## Random Numbers

### A sequence of pseudo random numbers can be generated by a computer algorithm, such as the Linear Congruential Method. Such sequences are not random, since each number is completely determined from a set of numerical seeds. The sequences "appear" to be random, however, and are useful in calculations and simulations.
The following Java applet demonstrates random number generation with the Linear Congruential Method. You can change the multiplier (a), modulus (m), and the initial seed (I). The algorithm produces random numbers between 0 and 1. You can see the distribution of 5000 random numbers develop as they are produced, by pressing the Run button.

You may also choose from three ways to show the random number distributions:

1D: shows the frequency distribution of all random numbers as a histogram divided into 20 bins from 0 to 1.

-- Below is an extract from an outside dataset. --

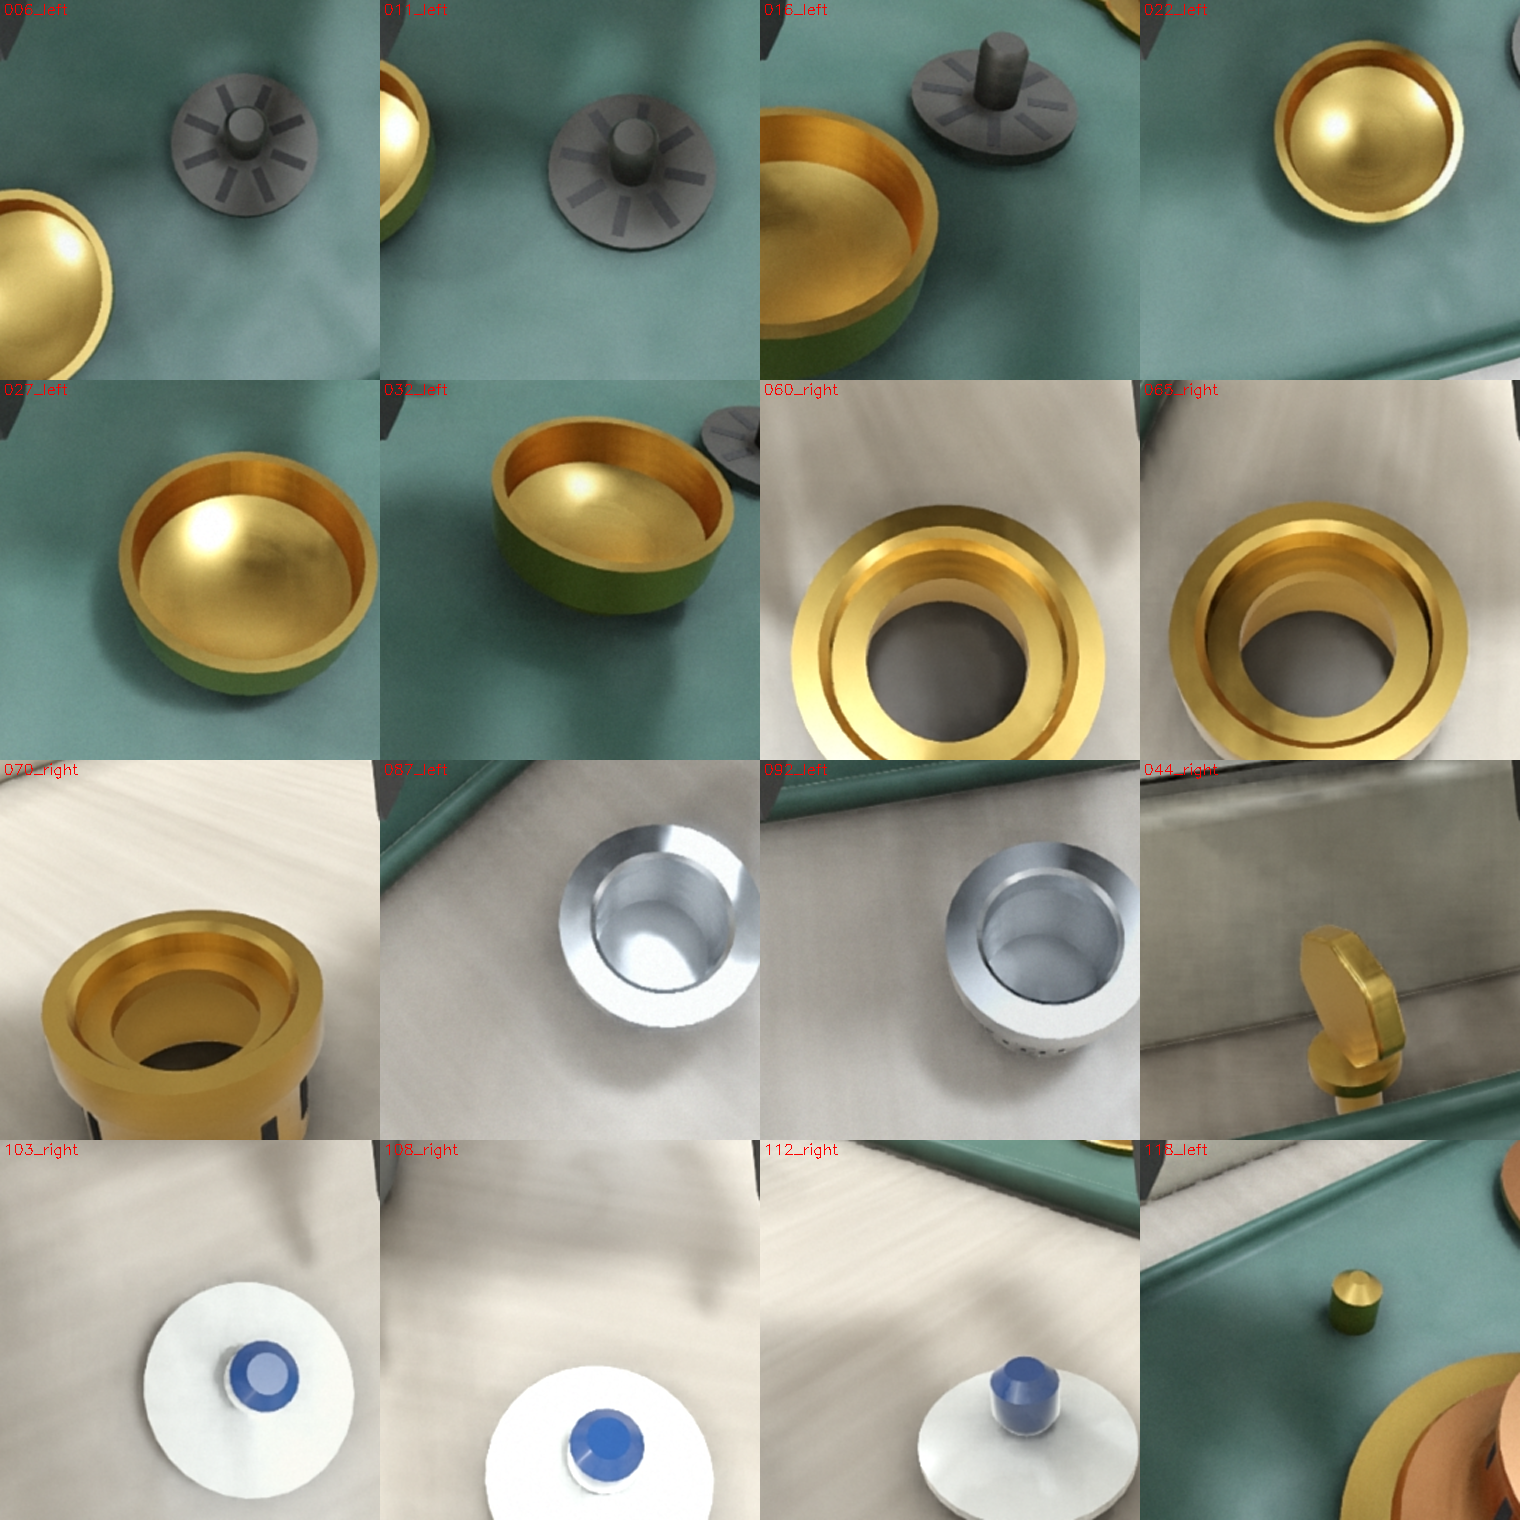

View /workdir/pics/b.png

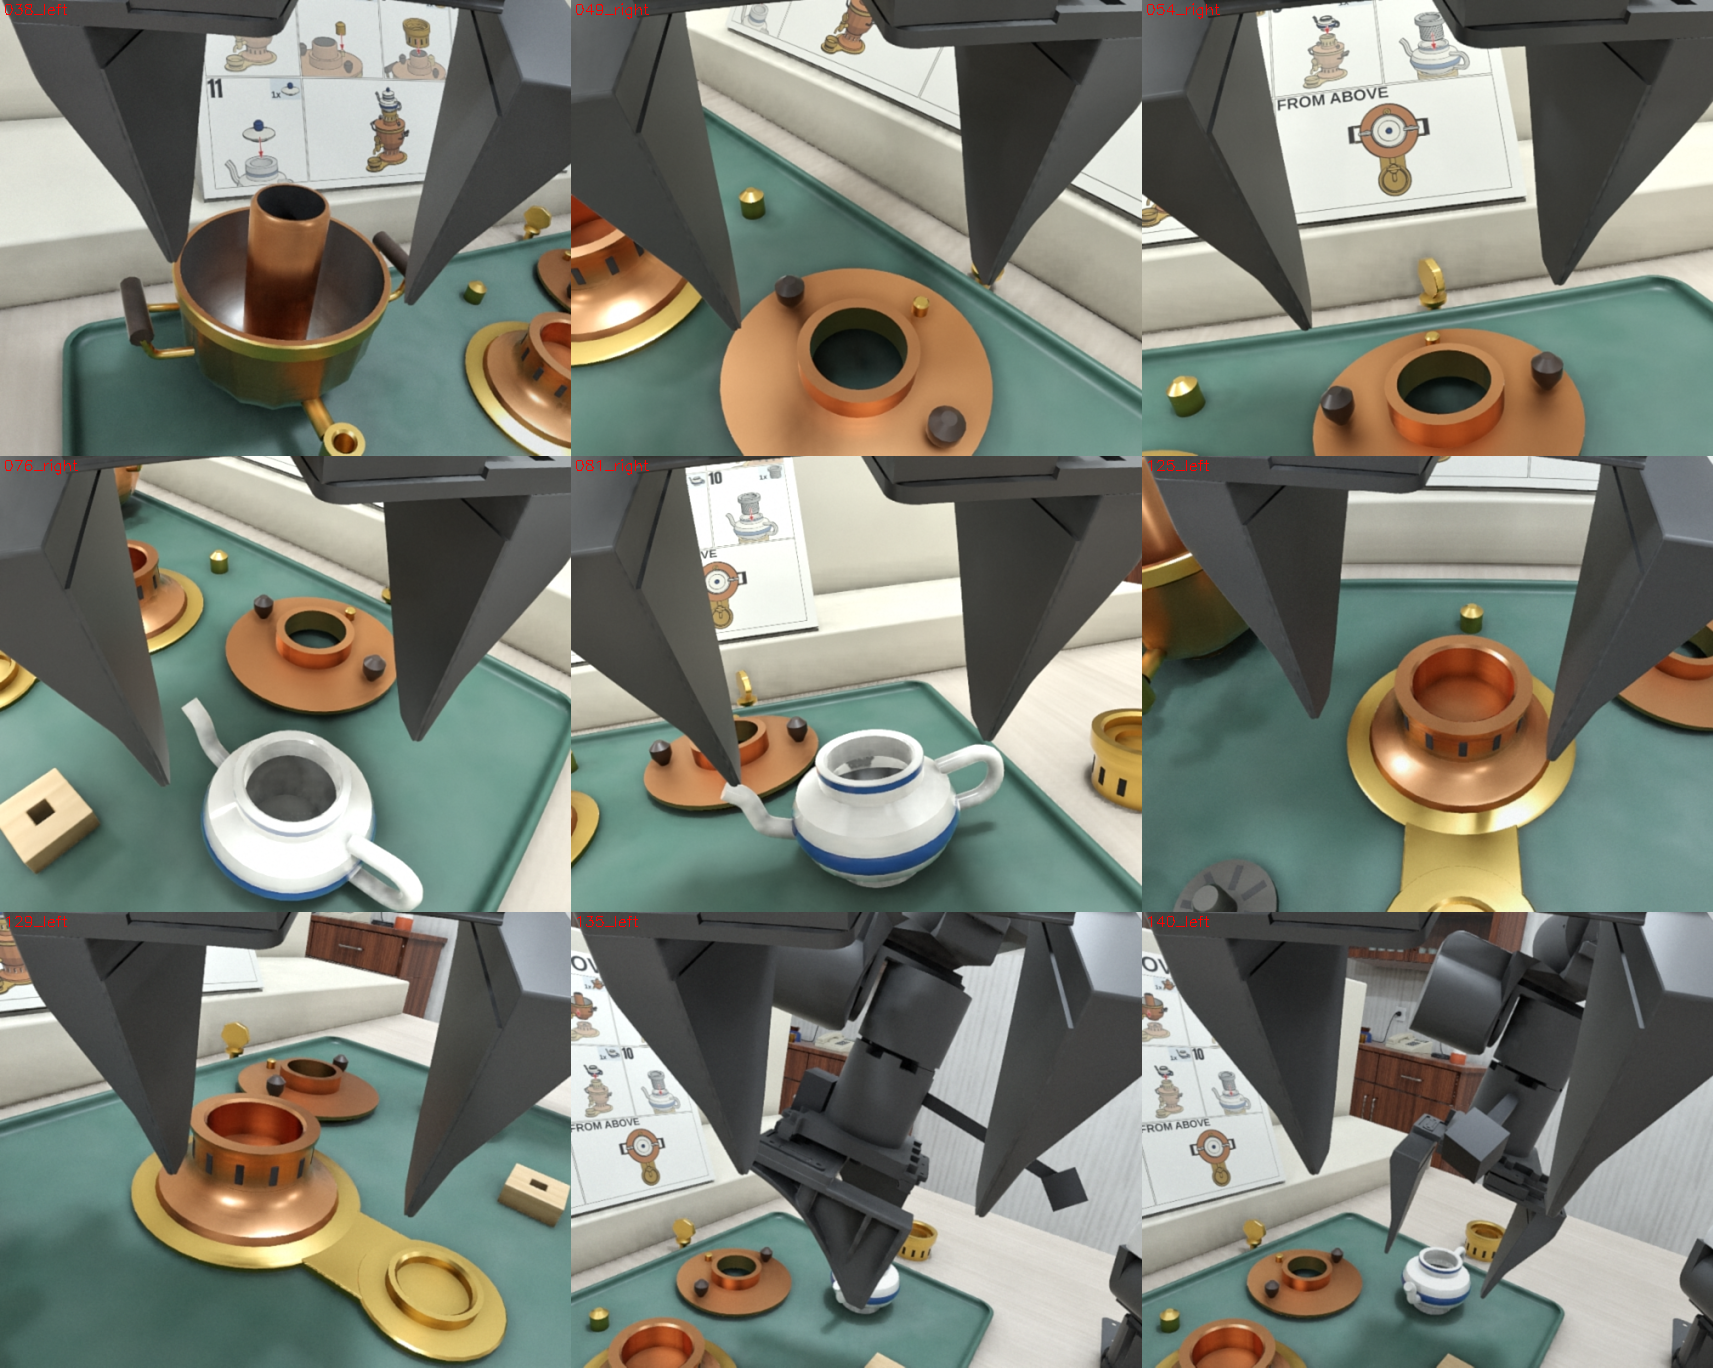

2D: pairs of random numbers are used to define the coordinates of points in a plane.

3D: groups of three random numbers are used to specify the coordinates of points in 3 dimensional space. By dragging the mouse on the picture you can rotate your viewpoint. Dragging the mouse while holding down the shift key allows you to zoom in and out.

The initial choices of multiplier and modulus are that of the RANDU generator, distributed by IBM in the 1960's. Only after it was widely distributed was it noticed to have a serious problem when generating 3 dimensional points. See if you can see the Marsaglia effect in the 3D view, by rotating your viewpoint. Better behaviour results with a different multiplier, such as 69069.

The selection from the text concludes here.